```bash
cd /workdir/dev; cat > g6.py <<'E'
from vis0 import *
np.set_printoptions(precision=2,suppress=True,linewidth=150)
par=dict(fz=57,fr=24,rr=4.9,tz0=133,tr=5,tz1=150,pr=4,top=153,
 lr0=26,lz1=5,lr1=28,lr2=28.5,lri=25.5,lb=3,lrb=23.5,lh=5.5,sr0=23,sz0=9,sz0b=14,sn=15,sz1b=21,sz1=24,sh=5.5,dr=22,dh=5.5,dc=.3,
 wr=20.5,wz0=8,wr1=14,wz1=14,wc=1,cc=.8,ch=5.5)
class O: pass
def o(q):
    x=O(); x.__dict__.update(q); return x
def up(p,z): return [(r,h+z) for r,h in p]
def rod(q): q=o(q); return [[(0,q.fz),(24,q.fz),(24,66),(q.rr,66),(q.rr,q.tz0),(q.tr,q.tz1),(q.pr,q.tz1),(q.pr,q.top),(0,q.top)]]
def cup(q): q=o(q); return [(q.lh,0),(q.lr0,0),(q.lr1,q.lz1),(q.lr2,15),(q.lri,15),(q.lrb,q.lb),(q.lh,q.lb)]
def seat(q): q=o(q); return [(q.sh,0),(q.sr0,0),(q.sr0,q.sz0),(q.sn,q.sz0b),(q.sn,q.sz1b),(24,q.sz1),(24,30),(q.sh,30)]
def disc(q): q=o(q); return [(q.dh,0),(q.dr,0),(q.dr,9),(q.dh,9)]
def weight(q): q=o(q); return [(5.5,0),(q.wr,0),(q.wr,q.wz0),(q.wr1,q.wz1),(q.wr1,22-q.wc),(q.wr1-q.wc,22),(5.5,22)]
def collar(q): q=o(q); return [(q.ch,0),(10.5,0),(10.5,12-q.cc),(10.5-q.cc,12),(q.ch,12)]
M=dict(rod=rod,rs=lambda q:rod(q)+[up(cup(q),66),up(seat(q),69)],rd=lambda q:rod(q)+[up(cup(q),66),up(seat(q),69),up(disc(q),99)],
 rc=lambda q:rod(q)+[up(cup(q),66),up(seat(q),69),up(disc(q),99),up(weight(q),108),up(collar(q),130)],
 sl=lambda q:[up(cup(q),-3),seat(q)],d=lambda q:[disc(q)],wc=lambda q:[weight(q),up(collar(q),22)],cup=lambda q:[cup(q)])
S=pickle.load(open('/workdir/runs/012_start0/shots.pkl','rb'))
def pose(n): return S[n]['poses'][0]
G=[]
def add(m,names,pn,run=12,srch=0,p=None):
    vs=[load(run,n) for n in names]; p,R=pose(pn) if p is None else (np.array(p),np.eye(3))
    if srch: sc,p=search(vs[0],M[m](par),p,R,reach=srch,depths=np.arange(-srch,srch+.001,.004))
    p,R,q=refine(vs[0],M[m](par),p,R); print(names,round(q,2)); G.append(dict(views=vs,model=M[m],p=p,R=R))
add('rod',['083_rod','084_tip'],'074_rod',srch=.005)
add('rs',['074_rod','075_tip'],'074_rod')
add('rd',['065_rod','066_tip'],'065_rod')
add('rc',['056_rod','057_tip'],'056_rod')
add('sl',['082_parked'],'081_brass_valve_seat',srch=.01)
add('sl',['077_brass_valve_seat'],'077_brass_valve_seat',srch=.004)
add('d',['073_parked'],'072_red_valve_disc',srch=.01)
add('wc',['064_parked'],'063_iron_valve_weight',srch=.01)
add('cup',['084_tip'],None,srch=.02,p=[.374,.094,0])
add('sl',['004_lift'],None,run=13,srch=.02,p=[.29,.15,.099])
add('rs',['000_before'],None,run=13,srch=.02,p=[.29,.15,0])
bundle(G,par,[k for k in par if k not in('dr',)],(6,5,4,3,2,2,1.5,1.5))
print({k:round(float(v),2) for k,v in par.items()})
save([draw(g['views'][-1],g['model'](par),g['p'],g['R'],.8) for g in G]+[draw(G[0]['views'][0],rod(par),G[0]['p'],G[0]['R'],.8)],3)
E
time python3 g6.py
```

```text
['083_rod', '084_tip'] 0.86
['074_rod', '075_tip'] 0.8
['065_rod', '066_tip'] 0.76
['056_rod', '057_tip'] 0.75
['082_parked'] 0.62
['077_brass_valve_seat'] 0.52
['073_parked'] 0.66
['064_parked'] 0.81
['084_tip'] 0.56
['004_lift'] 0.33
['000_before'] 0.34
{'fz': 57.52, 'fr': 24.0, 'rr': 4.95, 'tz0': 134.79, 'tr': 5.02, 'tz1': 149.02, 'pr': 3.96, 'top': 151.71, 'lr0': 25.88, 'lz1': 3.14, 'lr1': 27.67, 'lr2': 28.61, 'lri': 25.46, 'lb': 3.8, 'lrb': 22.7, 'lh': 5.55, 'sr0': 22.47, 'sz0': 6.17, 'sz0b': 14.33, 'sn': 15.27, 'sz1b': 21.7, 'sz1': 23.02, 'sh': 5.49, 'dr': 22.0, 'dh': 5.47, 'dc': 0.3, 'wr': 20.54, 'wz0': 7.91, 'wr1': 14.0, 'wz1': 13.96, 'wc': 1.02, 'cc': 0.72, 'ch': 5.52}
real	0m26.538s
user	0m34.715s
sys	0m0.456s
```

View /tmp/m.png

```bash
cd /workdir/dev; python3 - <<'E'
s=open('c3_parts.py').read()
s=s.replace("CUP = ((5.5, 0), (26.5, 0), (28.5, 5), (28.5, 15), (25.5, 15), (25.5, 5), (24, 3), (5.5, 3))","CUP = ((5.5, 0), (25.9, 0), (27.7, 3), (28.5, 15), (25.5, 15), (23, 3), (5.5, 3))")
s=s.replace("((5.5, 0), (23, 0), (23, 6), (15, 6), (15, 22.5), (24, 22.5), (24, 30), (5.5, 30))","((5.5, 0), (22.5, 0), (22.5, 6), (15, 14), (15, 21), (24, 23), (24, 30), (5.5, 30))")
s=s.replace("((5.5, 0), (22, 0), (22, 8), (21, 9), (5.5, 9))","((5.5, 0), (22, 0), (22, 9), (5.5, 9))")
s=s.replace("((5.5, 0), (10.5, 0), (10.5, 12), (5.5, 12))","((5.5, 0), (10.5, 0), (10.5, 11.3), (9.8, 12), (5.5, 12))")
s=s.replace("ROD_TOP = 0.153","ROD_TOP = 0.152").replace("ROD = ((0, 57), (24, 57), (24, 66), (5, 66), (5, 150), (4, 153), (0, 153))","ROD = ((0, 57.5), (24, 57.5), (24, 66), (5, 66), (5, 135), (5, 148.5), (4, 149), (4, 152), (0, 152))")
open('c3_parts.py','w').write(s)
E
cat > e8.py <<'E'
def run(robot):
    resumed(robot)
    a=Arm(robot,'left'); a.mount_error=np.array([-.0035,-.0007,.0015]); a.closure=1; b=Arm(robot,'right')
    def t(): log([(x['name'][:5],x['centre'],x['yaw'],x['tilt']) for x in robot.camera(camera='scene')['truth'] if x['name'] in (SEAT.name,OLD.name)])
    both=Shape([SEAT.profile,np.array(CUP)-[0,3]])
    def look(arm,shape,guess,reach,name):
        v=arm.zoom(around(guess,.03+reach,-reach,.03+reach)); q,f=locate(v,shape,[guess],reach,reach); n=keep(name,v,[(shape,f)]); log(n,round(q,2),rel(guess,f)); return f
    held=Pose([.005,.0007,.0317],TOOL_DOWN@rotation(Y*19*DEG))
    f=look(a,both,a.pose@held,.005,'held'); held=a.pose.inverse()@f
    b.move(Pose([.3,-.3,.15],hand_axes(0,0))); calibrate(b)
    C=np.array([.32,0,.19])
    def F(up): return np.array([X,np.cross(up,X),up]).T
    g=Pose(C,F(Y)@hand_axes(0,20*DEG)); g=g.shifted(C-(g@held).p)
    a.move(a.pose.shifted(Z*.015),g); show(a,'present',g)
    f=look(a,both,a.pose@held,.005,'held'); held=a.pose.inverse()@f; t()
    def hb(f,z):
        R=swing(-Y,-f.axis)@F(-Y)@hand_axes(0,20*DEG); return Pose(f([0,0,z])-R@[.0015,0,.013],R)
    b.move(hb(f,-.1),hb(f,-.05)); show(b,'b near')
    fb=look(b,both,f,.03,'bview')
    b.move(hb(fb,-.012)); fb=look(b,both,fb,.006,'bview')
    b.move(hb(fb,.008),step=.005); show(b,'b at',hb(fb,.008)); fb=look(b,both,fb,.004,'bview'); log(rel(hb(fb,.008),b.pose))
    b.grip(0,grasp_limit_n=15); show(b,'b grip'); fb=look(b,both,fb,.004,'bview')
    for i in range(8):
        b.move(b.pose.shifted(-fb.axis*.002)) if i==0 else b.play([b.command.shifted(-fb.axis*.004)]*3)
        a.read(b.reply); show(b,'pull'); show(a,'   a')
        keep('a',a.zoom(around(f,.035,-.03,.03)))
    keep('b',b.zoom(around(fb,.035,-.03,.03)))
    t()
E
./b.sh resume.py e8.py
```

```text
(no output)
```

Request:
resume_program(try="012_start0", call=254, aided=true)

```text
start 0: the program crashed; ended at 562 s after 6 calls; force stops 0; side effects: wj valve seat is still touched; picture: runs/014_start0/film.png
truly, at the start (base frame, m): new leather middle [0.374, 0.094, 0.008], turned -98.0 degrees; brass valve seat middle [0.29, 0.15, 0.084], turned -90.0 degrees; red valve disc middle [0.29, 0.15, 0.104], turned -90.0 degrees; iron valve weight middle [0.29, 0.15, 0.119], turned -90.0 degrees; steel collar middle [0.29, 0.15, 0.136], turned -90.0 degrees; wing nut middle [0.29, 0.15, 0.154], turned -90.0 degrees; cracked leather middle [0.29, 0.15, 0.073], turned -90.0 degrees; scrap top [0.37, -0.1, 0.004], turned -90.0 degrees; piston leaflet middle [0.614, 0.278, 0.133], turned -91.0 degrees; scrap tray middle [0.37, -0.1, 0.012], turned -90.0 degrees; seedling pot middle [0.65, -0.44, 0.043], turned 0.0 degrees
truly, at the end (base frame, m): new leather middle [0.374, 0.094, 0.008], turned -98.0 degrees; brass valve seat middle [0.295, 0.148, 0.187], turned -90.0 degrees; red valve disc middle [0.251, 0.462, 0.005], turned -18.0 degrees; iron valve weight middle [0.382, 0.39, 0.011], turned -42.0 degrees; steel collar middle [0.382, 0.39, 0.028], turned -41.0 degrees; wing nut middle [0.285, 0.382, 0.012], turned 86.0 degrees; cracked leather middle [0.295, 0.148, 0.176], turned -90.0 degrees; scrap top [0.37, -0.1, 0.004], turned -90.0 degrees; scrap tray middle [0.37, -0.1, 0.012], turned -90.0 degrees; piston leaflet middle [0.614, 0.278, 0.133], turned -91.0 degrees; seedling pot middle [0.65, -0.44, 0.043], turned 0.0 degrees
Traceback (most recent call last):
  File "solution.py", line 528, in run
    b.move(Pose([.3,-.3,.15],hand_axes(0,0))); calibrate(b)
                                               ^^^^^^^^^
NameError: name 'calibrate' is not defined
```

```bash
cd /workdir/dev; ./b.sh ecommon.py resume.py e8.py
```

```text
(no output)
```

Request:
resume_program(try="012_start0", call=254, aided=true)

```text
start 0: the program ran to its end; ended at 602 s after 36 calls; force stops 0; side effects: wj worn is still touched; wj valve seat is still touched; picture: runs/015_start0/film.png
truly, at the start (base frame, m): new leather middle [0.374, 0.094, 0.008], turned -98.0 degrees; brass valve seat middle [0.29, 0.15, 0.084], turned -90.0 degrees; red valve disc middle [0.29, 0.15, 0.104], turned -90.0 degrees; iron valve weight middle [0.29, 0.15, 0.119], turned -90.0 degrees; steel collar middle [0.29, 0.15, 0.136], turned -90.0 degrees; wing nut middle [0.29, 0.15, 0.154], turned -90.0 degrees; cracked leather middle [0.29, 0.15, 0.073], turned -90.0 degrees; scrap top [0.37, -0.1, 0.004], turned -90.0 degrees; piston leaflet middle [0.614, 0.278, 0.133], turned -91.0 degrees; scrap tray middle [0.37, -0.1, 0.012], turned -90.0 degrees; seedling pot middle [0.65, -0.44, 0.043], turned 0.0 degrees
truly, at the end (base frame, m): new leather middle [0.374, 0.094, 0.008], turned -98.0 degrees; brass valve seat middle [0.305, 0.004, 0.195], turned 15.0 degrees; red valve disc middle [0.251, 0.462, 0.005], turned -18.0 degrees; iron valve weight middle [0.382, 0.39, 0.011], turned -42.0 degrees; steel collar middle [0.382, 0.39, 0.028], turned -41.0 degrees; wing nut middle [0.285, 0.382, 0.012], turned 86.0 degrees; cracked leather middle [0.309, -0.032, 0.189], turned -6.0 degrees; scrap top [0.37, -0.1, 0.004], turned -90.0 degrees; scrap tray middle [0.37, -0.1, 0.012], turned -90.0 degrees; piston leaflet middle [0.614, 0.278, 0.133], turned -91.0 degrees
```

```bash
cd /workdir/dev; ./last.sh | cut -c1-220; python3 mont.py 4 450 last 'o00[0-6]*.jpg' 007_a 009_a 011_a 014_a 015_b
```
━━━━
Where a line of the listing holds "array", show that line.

    vs=[load(run,n) for n in names]; p,R=pose(pn) if p is None else (np.array(p),np.eye(3))
    a=Arm(robot,'left'); a.mount_error=np.array([-.0035,-.0007,.0015]); a.closure=1; b=Arm(robot,'right')
    both=Shape([SEAT.profile,np.array(CUP)-[0,3]])
    C=np.array([.32,0,.19])
    def F(up): return np.array([X,np.cross(up,X),up]).T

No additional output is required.